Nancy continues to do well. We’d like her to eat more real food but at the moment she is not much inclined to do that.
She got a big red heart-shaped pillow for her new year. I didn’t know about these things until last night. The gentleman homeowner who hosted the potluck last night asked if Nancy had gotten her pillow? He had multiple by-pass surgery in the same hospital a few years back. When I said I had no idea what he meant, his wife brought out a large red pillow in the shape of a heart. This had an image of a heart on it and over that someone had drawn each of the by-passes that had been done inside his chest. Also, about a dozen people had signed it – doctors, nurses, and family.
I got home to find an e-mail asking the same question? “Did Nancy get her special pillow?” I’m I the only one that didn’t know of these?
Well it seems that when your chest is split open and then closed again that in the weeks to follow you have an urge to cough frequently. So as to keep it from opening again when you cough, you are told to hold a pillow tightly against your chest. A stuffed teddy bear is sometimes given but any pillow would do. It seems the red heart-shaped ones are the “special” ones – it could be considered a badge of courage and a statement that one survived.
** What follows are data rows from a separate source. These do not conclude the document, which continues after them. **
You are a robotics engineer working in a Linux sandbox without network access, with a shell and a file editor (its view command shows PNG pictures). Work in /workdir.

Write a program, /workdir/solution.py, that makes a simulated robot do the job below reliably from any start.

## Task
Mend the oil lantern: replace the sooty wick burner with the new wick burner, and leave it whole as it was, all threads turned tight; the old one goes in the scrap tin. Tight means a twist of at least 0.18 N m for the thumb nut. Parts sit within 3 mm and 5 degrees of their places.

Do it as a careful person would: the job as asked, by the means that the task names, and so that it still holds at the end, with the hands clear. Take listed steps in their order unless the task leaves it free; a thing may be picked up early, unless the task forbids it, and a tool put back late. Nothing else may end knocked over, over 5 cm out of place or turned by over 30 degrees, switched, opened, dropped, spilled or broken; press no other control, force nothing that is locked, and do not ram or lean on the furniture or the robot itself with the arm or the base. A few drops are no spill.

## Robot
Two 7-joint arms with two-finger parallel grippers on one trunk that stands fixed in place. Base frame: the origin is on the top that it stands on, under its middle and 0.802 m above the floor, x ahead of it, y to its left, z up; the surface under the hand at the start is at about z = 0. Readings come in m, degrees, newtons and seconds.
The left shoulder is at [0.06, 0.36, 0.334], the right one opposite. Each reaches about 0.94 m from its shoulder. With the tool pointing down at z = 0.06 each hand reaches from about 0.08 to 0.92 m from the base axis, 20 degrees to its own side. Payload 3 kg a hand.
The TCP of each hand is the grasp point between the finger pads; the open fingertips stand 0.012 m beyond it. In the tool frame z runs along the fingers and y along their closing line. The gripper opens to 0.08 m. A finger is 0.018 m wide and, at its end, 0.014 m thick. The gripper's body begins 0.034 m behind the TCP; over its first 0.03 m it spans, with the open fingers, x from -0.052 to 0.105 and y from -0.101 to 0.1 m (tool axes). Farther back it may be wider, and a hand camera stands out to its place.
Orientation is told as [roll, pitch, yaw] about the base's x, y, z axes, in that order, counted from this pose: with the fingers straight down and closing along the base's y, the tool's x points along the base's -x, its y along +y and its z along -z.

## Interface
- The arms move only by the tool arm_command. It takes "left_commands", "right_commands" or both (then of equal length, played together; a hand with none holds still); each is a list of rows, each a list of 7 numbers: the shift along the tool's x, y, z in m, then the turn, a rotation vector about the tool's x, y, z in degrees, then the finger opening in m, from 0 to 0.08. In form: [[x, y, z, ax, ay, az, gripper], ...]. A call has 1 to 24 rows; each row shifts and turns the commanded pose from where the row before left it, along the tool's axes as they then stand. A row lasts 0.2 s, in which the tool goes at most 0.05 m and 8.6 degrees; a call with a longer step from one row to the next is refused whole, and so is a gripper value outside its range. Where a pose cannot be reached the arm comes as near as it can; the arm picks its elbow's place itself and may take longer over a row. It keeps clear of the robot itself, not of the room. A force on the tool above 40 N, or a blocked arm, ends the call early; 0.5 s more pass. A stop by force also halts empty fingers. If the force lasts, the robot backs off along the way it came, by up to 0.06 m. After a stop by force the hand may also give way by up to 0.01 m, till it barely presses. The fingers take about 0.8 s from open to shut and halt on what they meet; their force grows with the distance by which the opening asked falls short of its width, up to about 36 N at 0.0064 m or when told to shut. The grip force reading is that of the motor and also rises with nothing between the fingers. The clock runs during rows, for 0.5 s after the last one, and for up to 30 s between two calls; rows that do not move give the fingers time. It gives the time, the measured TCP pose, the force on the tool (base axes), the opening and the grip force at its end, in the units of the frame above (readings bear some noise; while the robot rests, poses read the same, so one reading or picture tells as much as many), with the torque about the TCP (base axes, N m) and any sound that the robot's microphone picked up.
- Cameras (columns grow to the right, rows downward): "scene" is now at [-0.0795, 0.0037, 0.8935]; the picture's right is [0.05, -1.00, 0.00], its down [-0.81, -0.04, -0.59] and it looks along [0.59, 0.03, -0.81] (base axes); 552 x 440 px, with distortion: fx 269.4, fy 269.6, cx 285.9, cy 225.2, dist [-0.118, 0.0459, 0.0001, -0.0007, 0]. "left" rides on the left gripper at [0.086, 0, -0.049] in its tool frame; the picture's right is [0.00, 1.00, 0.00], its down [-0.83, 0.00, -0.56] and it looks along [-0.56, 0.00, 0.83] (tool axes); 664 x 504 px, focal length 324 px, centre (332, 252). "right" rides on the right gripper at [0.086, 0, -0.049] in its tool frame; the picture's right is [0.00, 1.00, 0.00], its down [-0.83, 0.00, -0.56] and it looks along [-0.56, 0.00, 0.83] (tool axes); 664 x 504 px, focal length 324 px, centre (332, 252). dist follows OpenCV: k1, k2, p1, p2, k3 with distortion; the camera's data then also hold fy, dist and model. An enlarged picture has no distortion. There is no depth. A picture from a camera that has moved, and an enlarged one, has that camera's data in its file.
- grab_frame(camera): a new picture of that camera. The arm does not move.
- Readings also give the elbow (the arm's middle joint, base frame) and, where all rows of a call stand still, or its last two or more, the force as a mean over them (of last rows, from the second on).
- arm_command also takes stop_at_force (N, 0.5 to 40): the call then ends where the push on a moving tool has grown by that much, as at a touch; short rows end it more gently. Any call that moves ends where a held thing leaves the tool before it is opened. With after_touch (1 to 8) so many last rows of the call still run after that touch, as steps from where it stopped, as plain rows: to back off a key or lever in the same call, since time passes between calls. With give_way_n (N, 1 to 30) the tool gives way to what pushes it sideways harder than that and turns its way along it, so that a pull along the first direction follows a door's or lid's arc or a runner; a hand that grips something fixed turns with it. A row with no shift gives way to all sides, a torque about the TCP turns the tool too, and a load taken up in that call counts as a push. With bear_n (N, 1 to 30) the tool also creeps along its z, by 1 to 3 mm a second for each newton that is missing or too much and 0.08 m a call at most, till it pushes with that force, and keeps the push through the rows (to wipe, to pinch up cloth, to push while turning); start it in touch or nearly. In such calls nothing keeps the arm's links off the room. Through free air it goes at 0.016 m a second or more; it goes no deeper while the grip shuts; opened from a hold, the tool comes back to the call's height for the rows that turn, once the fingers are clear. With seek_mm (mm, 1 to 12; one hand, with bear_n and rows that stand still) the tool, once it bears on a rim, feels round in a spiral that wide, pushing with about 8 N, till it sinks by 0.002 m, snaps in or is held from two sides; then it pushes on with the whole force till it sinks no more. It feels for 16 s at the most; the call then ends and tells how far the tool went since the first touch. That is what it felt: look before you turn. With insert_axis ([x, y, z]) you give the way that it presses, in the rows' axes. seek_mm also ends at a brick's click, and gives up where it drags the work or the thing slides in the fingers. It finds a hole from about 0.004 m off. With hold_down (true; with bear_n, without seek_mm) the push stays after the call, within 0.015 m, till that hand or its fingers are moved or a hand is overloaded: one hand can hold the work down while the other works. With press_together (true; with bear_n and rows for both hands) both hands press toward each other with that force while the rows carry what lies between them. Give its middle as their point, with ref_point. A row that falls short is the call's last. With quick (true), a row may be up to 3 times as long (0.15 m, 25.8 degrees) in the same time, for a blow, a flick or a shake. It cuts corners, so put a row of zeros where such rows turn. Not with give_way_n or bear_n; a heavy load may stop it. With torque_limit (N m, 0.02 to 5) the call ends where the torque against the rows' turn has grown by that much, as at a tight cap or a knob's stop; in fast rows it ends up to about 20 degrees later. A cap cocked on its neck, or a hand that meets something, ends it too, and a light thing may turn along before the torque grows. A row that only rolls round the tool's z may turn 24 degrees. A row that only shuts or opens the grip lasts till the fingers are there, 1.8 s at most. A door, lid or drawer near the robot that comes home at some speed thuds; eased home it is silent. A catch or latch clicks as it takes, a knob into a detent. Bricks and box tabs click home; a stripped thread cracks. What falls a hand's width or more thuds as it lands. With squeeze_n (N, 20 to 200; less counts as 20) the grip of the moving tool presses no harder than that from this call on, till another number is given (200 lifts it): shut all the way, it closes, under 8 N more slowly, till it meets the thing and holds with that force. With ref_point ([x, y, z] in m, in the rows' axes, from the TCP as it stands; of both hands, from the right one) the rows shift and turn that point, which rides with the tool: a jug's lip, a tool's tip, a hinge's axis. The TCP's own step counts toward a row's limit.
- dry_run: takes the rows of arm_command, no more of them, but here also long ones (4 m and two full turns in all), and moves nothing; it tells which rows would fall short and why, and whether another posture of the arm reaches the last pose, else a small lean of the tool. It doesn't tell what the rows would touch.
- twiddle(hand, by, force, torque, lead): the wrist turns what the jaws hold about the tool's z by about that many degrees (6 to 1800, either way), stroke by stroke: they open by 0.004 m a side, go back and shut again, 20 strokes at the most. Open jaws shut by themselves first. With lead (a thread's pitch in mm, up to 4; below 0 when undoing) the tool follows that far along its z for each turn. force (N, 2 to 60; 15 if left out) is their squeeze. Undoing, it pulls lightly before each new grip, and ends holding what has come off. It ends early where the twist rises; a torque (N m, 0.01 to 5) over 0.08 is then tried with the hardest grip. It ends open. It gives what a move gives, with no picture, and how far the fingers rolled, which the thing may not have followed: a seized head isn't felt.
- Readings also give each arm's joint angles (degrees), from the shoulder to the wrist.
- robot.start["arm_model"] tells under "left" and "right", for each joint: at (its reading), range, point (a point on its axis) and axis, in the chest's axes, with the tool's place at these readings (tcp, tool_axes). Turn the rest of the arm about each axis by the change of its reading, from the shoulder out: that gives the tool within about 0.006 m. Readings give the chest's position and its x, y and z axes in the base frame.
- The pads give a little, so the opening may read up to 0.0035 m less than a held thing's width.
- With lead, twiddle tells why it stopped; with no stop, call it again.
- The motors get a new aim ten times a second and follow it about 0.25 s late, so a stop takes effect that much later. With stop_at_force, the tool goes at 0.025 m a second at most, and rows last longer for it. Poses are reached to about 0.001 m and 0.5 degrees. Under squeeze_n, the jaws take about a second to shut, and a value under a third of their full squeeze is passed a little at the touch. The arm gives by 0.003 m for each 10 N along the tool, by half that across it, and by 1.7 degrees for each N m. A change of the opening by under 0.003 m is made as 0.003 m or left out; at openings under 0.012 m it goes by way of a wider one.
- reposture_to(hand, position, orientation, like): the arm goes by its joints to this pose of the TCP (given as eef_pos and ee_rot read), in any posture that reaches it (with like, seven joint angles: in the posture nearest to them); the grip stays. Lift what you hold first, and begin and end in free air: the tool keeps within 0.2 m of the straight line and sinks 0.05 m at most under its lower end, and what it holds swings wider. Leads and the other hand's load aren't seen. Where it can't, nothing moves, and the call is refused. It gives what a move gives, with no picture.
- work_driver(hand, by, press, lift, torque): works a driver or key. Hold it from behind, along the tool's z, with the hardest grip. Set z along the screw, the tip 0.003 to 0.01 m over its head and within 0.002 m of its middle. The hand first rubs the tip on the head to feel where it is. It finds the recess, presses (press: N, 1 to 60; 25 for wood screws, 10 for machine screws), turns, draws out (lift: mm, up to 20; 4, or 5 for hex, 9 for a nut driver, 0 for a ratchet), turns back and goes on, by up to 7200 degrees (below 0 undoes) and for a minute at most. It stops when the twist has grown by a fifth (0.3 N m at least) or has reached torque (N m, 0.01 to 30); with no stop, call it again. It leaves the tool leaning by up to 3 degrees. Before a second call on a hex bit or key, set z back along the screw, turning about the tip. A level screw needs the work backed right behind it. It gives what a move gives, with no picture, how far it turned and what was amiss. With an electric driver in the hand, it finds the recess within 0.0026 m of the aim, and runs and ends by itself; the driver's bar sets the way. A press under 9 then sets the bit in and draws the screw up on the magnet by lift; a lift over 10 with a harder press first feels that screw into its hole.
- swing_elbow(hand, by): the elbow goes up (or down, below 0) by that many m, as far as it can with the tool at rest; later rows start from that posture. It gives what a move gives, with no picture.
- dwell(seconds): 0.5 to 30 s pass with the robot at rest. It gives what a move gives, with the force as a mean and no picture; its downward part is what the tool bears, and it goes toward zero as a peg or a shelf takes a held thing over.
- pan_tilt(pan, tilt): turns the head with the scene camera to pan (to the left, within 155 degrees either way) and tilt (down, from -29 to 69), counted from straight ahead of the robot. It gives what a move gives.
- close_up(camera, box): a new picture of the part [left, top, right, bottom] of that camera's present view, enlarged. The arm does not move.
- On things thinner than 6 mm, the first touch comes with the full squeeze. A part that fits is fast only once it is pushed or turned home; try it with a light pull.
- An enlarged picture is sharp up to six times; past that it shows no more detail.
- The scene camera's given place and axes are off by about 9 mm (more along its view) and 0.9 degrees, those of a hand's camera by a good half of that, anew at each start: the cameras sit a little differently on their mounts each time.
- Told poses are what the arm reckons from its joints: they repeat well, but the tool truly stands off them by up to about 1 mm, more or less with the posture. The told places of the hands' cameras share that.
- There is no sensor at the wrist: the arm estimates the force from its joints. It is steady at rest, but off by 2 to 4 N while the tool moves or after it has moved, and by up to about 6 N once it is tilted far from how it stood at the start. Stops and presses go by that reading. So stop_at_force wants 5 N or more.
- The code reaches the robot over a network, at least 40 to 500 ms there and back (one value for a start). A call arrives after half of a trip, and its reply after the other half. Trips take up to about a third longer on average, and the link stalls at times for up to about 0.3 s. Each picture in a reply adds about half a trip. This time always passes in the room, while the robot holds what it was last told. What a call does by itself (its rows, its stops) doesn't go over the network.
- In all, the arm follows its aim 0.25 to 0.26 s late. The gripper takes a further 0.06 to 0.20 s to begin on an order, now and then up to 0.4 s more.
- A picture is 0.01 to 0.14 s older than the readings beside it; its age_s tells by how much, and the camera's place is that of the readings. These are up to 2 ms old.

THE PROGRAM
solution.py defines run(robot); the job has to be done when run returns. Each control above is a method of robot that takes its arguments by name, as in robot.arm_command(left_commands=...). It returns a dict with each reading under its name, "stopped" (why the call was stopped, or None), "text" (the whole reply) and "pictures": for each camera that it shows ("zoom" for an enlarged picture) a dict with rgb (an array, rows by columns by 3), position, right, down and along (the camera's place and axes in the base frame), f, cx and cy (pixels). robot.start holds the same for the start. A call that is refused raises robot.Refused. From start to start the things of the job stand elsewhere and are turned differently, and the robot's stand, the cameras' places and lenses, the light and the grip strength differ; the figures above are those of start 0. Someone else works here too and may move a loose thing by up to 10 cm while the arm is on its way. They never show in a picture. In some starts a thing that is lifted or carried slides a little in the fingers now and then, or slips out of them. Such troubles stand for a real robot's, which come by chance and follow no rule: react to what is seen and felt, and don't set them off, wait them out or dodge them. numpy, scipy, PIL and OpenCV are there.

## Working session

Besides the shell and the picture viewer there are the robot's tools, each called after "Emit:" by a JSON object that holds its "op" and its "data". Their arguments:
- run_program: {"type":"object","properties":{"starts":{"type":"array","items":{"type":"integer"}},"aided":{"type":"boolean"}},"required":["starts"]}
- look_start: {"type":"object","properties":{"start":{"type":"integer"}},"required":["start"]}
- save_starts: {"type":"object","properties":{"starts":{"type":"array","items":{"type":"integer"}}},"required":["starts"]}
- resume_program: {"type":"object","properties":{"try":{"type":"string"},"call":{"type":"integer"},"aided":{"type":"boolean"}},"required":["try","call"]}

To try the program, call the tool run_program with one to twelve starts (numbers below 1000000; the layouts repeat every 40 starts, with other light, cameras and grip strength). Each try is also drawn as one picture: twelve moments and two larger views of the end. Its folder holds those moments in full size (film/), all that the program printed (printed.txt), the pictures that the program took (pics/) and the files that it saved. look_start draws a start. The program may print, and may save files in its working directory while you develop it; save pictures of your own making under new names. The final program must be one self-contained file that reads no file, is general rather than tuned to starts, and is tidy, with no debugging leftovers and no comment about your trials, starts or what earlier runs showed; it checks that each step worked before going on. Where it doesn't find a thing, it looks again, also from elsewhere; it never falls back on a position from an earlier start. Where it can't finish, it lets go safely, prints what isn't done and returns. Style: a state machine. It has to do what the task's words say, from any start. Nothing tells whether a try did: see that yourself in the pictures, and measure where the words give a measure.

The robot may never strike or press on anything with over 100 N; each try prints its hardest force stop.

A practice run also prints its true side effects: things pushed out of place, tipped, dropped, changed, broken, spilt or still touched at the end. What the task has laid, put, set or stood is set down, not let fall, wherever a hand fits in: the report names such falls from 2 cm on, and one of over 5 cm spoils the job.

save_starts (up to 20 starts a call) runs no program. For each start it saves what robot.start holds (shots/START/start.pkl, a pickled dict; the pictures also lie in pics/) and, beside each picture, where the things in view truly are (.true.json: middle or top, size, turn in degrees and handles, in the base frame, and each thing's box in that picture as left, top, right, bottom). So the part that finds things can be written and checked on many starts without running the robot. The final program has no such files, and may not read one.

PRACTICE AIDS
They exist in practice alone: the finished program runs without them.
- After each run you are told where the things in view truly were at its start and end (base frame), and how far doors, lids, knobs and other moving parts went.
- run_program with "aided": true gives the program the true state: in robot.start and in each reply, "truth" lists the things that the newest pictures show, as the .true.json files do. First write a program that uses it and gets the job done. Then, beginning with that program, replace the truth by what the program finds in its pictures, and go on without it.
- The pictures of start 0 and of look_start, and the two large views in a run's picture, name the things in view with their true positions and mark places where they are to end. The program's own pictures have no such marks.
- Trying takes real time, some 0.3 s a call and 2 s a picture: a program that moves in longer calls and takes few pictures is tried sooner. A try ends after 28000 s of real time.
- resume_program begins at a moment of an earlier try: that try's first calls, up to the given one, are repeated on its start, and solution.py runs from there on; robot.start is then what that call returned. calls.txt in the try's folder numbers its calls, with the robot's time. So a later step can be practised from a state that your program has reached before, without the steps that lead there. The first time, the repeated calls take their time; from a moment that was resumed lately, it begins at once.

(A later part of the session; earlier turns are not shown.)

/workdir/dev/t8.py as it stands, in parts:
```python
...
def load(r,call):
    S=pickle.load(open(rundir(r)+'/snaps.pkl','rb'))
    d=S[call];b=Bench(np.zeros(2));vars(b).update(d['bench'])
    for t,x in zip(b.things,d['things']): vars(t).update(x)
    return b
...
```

Much of the very high-tech equipment was gone from Nancy’s room today. There remained a gizmo on the floor at the foot of her bed making the sounds of a little stream tumbling over rocks. This is part of a ‘chest drain’ and its purpose is to allow any fluid, blood, or pus to exit the ‘pleural’ cavity by way of a long tube. Translated into English this means ‘from the hole in your body where they were working.’ Seems to me the original meaning (now said to be side or rib) has gotten lost somewhere along the path from Greek to Latin to Middle English to the World Wide Web. A wine maker would recognize this as a “water sealed fermentation lock” with a vacuum assist through the water causing the bubbling sound.
Each of the two doctors on the floor visited briefly today and listened to her heart and lungs and pronounced her in good shape – for the shape she is in. Many times a heart patient in the ICU will only encounter one or two doctors during a stay of a few days. Today was Nancy’s 36th day there and she is on their (the doctor’s) third or fourth rotation. Somewhat uncommon we were informed.